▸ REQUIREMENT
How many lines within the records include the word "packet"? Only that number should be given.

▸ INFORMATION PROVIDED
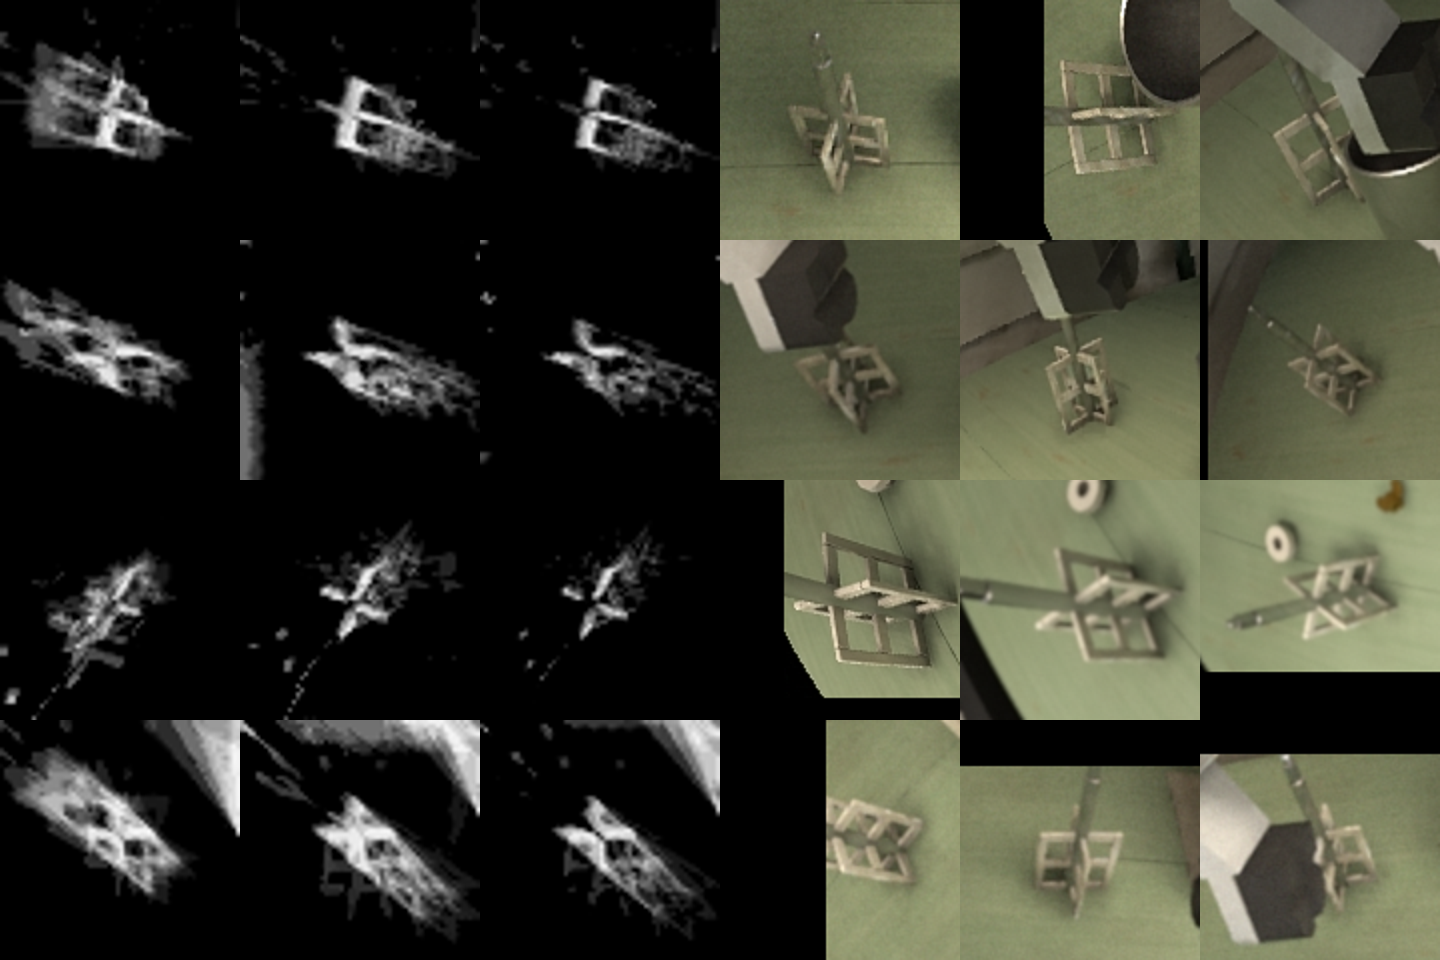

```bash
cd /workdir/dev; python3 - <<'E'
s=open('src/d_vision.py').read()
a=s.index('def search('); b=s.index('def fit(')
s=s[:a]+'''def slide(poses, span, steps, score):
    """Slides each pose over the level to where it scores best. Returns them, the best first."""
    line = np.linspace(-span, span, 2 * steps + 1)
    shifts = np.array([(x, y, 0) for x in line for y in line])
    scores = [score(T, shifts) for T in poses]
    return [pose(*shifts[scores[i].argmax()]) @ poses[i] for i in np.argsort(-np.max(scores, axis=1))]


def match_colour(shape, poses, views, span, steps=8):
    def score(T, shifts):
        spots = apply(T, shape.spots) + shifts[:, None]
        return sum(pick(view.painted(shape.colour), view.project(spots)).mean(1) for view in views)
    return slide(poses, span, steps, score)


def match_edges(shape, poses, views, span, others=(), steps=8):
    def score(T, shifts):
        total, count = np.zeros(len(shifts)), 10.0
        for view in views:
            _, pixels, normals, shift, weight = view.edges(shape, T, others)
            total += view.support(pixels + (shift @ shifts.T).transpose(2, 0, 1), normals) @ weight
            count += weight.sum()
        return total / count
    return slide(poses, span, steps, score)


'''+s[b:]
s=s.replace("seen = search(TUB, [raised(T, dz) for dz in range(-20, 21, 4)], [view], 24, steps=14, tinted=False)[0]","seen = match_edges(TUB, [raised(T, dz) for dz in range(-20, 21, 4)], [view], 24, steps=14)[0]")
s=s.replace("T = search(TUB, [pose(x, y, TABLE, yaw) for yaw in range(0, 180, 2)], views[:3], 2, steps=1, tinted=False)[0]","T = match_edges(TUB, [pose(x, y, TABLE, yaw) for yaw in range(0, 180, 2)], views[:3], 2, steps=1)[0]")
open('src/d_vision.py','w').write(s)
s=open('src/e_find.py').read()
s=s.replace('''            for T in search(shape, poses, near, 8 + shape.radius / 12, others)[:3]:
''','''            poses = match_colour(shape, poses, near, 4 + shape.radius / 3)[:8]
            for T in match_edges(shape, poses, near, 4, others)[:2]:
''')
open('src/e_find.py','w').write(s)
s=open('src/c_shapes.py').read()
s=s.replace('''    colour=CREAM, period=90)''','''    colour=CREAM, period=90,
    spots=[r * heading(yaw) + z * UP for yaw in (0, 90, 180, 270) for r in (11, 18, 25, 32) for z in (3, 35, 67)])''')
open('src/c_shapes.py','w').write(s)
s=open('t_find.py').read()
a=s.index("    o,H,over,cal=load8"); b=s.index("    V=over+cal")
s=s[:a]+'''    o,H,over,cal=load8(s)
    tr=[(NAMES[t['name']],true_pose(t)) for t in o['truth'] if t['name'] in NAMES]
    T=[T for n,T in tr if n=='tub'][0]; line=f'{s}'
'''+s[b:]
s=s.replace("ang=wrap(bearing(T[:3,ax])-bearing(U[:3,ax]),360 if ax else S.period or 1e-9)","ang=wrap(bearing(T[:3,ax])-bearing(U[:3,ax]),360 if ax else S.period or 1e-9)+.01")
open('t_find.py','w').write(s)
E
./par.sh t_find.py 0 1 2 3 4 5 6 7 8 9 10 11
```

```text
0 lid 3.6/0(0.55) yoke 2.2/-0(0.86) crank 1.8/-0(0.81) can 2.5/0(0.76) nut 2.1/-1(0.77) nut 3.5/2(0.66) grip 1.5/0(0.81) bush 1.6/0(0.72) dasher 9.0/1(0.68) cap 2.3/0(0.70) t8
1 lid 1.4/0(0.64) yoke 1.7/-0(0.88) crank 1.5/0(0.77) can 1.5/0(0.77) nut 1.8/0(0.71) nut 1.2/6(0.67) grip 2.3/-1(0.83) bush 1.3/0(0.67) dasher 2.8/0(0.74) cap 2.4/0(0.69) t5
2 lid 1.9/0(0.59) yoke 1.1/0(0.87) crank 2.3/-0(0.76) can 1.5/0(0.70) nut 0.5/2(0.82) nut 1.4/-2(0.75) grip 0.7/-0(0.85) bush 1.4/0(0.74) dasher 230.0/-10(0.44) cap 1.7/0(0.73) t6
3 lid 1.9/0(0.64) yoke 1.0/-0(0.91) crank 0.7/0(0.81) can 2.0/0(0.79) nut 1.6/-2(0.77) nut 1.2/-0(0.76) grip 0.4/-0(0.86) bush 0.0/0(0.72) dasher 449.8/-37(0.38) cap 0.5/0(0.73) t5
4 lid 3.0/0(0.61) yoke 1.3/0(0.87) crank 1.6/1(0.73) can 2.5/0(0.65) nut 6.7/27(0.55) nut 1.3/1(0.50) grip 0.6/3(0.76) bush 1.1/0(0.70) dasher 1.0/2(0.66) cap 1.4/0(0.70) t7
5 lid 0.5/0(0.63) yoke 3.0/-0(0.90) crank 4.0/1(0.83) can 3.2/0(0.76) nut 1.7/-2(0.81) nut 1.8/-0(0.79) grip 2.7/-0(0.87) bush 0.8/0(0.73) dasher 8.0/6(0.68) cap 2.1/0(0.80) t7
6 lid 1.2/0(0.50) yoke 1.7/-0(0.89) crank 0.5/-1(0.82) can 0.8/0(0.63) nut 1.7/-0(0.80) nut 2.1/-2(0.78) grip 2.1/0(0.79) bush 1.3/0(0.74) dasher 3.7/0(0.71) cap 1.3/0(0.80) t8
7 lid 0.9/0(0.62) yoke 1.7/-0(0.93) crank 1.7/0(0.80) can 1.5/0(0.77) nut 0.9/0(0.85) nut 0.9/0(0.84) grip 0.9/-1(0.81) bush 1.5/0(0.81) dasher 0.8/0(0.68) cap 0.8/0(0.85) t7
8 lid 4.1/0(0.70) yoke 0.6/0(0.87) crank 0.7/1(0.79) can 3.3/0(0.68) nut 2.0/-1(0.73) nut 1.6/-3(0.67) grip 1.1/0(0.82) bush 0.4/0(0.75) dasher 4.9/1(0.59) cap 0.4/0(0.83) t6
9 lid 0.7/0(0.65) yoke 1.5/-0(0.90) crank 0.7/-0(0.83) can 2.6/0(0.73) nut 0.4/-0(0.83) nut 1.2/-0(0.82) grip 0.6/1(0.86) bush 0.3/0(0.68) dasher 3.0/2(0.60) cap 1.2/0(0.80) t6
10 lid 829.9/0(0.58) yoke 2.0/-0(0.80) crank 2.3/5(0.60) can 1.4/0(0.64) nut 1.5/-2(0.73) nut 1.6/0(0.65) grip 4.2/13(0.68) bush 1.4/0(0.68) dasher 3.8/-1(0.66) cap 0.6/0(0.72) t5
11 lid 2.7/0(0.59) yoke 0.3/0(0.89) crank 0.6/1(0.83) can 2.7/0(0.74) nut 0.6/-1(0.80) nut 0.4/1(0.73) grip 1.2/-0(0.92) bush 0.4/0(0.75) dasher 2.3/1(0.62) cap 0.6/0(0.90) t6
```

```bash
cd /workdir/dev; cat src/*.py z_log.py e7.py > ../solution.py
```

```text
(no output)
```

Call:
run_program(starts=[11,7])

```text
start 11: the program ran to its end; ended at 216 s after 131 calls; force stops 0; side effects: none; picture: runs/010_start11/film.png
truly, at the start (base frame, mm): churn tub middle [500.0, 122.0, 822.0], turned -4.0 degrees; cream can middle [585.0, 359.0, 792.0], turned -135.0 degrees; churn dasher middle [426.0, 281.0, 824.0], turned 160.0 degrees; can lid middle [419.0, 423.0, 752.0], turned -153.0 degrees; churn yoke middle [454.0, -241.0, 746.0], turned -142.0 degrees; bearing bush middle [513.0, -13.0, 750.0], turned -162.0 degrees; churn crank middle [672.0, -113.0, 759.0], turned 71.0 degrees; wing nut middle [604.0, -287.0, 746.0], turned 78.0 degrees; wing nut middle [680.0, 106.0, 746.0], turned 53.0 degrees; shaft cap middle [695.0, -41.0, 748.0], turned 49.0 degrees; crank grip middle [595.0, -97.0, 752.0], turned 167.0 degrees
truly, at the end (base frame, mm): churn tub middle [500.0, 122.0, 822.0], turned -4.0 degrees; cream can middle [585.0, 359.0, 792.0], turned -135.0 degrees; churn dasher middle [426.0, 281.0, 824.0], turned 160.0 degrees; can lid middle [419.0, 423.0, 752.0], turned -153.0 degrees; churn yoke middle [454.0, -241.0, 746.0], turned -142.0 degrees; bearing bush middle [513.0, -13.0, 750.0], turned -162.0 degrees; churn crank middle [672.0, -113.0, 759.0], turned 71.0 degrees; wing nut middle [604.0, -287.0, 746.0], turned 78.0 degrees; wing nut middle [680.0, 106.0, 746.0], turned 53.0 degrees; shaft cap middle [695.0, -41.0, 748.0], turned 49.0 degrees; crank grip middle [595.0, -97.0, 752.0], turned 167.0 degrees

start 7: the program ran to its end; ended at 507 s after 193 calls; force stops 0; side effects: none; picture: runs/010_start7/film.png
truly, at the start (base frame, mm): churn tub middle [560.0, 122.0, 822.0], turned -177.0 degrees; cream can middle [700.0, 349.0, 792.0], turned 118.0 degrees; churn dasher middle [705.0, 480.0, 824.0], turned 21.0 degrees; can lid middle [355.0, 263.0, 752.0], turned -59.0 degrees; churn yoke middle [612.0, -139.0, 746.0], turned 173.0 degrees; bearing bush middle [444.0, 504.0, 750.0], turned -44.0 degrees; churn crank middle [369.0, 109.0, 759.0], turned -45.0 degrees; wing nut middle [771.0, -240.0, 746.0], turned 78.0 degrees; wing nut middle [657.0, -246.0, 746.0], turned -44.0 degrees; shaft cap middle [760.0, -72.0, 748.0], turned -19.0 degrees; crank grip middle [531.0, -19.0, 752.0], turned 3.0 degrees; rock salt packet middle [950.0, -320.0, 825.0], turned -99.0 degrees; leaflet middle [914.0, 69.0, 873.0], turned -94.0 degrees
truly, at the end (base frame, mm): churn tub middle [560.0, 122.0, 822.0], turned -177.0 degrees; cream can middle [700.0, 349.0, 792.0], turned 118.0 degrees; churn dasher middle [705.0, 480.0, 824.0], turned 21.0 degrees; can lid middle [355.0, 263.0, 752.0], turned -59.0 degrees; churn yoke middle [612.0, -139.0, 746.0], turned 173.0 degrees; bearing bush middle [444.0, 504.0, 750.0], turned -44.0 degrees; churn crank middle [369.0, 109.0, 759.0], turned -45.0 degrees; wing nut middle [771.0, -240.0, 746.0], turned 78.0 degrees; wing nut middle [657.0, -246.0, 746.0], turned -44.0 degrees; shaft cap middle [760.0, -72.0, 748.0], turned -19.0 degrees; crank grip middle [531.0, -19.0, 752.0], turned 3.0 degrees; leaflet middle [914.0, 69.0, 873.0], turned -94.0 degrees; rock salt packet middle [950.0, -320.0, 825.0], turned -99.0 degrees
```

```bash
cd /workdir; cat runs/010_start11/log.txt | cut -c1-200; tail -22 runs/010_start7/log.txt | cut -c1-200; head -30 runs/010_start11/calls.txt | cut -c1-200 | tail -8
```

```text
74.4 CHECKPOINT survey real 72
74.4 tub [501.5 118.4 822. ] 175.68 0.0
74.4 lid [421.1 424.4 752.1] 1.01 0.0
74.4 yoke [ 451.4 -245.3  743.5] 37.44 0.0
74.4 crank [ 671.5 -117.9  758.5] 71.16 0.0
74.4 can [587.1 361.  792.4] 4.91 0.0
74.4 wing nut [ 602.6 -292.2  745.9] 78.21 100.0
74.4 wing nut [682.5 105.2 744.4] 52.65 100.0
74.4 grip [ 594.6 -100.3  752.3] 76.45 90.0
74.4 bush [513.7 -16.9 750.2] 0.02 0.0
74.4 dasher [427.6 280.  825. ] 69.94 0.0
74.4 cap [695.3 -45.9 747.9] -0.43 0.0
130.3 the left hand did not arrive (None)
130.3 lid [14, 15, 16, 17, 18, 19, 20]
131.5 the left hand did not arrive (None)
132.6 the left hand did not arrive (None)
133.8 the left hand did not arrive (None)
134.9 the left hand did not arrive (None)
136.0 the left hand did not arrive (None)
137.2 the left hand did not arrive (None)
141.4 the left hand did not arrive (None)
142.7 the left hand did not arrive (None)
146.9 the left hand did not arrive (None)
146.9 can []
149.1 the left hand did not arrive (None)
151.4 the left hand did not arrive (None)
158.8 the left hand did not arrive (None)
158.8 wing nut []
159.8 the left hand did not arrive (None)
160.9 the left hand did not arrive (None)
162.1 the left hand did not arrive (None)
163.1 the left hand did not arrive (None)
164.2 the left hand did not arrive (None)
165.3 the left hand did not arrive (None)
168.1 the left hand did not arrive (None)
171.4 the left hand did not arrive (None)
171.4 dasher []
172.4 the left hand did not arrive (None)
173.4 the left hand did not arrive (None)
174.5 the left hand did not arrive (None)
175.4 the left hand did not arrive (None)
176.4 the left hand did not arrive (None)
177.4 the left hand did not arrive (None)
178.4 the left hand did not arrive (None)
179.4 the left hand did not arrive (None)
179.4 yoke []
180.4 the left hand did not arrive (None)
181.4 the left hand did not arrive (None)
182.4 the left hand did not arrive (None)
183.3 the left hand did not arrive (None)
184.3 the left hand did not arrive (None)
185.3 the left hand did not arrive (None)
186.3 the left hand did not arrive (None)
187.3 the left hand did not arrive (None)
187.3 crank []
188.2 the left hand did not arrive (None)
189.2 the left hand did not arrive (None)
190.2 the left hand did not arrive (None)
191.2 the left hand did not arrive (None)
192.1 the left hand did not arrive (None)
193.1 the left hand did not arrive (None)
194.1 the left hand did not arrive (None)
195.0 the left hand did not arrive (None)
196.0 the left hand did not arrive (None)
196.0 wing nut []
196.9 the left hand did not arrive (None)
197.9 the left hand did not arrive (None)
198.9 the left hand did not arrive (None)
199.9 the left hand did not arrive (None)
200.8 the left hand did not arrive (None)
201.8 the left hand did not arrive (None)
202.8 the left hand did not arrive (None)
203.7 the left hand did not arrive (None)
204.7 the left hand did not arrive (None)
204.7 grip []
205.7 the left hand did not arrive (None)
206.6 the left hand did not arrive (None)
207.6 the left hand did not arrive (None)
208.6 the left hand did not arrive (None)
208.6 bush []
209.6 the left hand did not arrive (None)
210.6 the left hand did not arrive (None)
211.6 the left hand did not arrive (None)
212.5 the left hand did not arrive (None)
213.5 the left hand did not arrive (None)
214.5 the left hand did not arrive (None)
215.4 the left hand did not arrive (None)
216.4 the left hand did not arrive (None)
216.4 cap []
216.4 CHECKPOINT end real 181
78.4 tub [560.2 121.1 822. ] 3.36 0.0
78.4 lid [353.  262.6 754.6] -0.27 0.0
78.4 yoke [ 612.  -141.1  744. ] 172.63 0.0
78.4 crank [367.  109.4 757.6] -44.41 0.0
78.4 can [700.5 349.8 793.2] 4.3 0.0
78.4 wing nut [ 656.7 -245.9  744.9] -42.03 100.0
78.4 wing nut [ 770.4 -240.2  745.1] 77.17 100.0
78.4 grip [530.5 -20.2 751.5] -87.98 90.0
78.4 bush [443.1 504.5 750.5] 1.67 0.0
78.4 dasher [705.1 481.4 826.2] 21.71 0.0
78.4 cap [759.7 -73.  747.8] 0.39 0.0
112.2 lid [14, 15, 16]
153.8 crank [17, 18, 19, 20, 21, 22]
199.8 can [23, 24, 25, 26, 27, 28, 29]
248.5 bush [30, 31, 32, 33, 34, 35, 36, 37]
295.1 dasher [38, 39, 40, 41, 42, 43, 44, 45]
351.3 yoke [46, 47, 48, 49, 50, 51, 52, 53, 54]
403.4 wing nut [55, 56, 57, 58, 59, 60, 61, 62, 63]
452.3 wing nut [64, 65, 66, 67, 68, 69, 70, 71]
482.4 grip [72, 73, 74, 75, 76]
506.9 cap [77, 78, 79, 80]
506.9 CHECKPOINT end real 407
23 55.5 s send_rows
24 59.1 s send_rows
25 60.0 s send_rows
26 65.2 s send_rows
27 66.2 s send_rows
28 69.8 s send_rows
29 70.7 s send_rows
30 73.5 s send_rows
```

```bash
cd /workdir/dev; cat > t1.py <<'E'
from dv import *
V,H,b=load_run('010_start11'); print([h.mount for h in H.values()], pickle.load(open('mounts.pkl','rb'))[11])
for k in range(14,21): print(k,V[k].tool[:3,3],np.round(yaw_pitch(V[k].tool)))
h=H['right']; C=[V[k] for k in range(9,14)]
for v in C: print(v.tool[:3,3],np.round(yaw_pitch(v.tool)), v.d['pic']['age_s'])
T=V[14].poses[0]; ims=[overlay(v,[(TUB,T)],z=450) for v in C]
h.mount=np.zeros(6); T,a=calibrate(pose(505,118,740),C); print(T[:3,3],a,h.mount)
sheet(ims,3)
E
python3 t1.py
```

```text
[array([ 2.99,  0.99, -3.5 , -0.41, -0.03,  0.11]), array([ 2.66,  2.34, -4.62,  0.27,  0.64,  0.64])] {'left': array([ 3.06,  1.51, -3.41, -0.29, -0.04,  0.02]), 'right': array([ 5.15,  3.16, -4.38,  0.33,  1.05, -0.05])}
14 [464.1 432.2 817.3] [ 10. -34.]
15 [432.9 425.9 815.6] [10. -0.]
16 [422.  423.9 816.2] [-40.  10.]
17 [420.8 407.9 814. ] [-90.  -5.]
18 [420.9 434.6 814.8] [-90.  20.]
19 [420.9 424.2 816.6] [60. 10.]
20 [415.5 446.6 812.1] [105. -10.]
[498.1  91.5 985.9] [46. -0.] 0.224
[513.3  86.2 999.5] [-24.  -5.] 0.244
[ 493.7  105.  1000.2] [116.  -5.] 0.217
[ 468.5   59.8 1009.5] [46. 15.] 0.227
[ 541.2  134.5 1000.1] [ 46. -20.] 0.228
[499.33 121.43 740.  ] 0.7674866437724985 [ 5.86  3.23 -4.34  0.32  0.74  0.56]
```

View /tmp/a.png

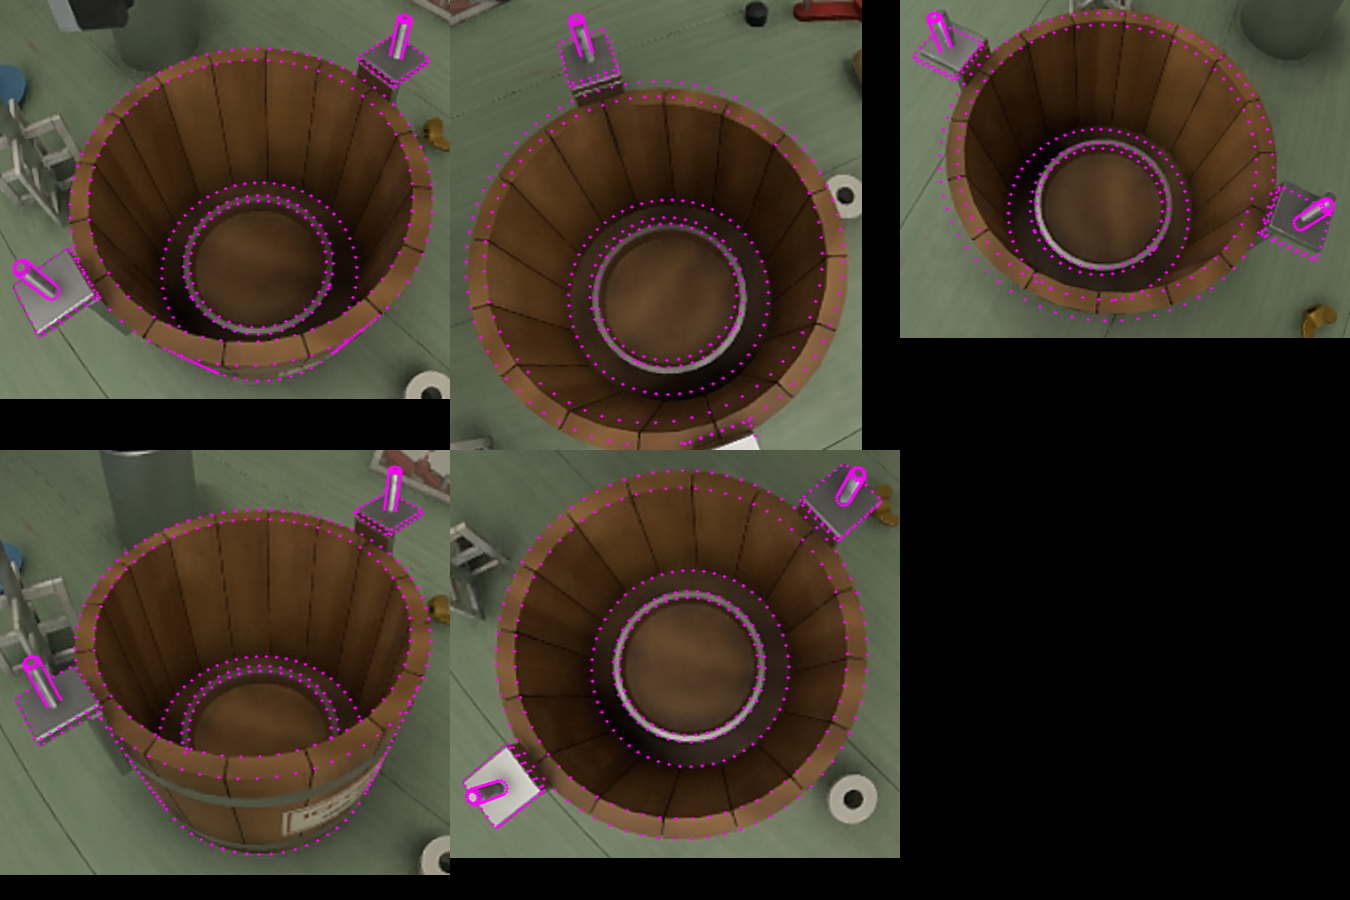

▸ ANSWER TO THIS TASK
2